Hemos visto que la edad del parque autovilístico en nuestro país se sitúa en una media de 13,2 años y de ahí podemos sacar algunas conclusiones. Queda claro que la situación económica no es buena y que muchos usuarios no pueden permitirse comprar un coche nuevo. También se puede intuir que muchos de los ejemplares antiguos que circulan por nuestras carreteras son coches diésel, pues era el combustible de referencia en la década anterior. Y algunos son susceptibles a sufrir algunas averías o defectos.

Los diésel siempre se han caracterizado por ser ahorradores, pero pueden darse situaciones en las que estos coches consuman mucho combustible. El usuario suele detectarlo fácilmente porque es una situación anómala, es decir, que sigue conduciendo con los hábitos de siempre (sin ser agresivo o sin ir cargado) y el coche gasta notablemente más que de costumbre. Esta situación es más habitual de lo que parece y puede deberse al mal estado de algunos componentes del coche.

Filtros

El motivo más habitual para que un coche diésel consuma más de lo habitual es que el filtro de combustible esté en malas condiciones. El estado de todos los filtros del coche suele estar directamente relacionado con esta cuestión. Si el filtro del combustible está parcialmente obstruido puede hacer que se gaste más diésel del habitual. Lo mismo pasaría si el filtro del aire está desgastado y no lleva a cabo su función.

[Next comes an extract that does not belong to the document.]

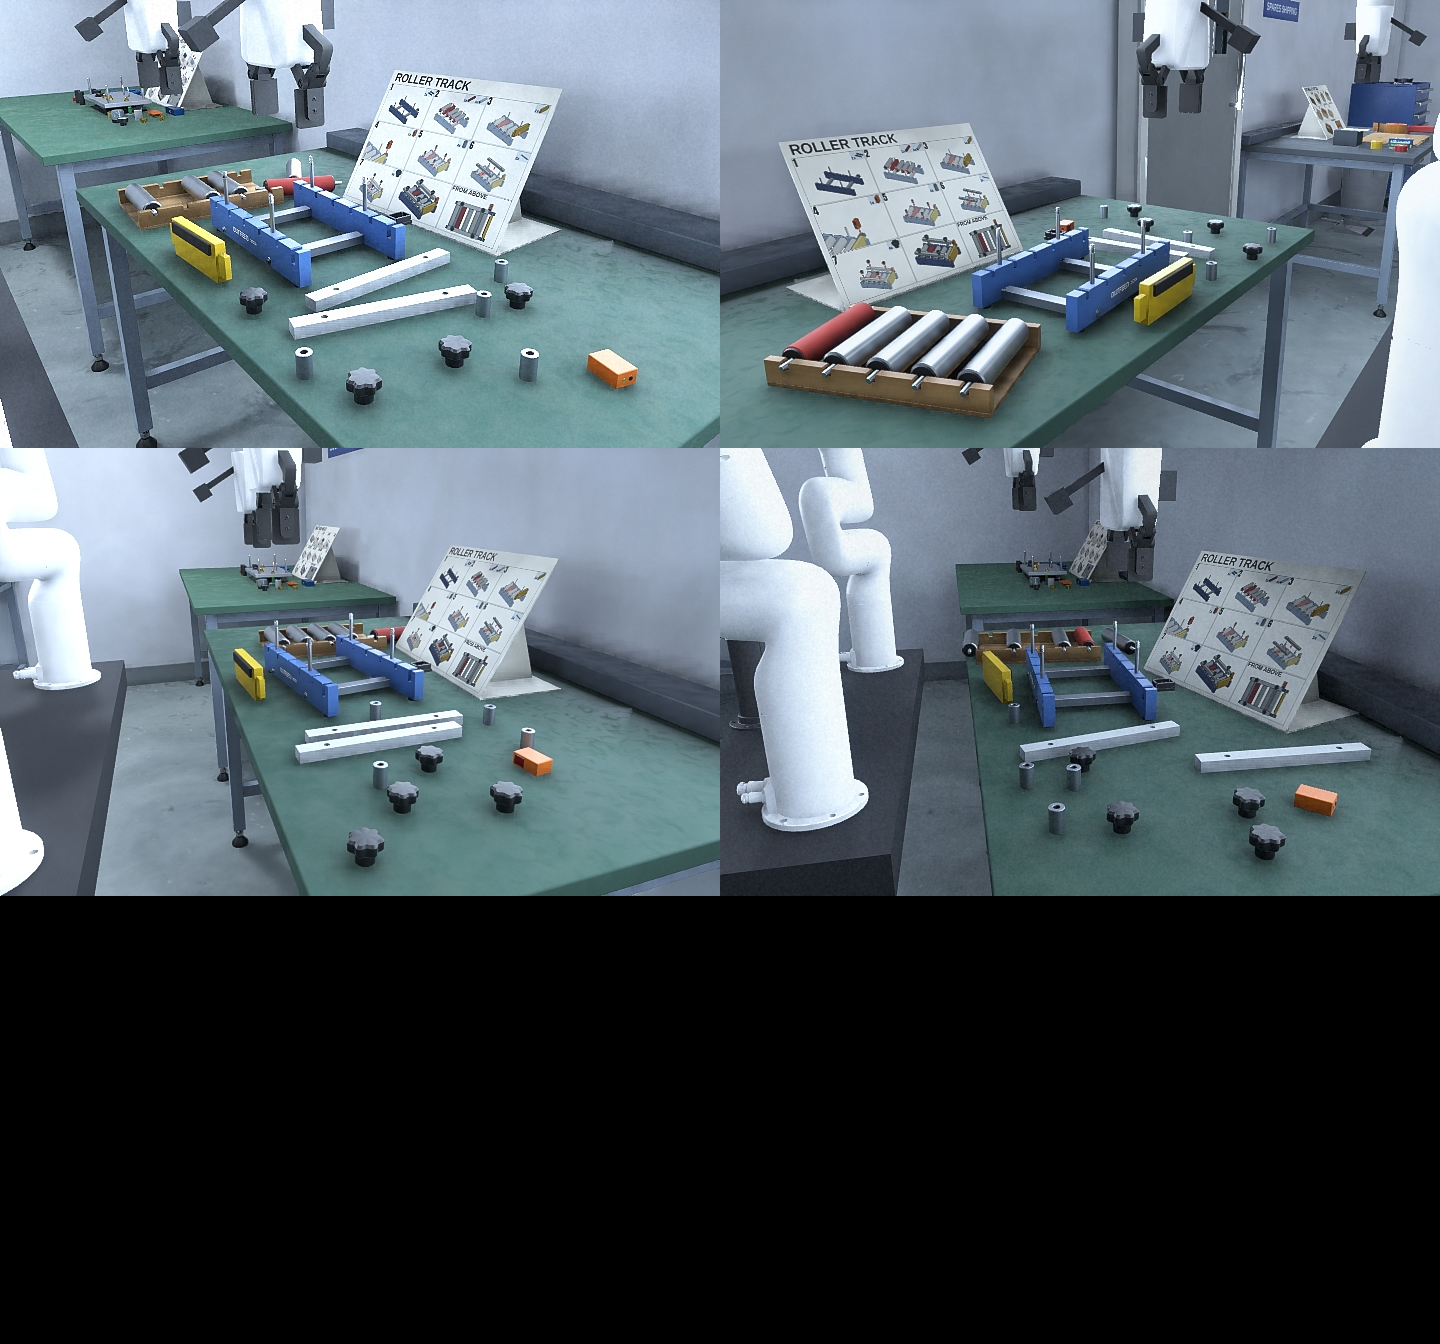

El filtro antipartículas (o filtro del habitáculo) en fase de regeneración activa hace que aumente consumo de combustible. Eso suele ser en trayectos cortos y sin revolucionar el motor, pues se debe de elevar considerablemente la temperatura del mismo para incinerar todos los restos de partículas sólidas y hollín. En todo caso son tareas sencillas de mantenimiento, que suelen ir incluidas en las revisiones anuales. Llevarlas al día hará que no haya variaciones en el consumo y que tampoco se causen averías mayores.

Válvula EGR

La eterna protagonista en los motores diésel es la válvula EGR. Cuando este elemento se obstruye parcial o totalmente, algo que puede pasar por llevar el coche bajo de revoluciones mucho tiempo. Cuando eso pasa, los gases del escape no podrán hacer su recorrido de forma correcta, lo que deriva en una pérdida de eficiencia y aumento del consumo. Lo mismo pasaría con unos inyectores sucios, que no permitirían una correcta pulverización del combustible y se traduciría en más gasto de gasóleo.

Caudalímetro

El caudalímetro es uno de los sensores del motor más importantes, pues es el encargado de medir la cantidad de aire que llega para ajustar el combustible que se debe inyectar. Si este sensor se ha averiado no se hará bien la mezcla y eso dará lugar a un consumo de combustible anormal. Puede haber otros sensores implicados con este aspecto, como el de la temperatura del líquido refrigerante del motor.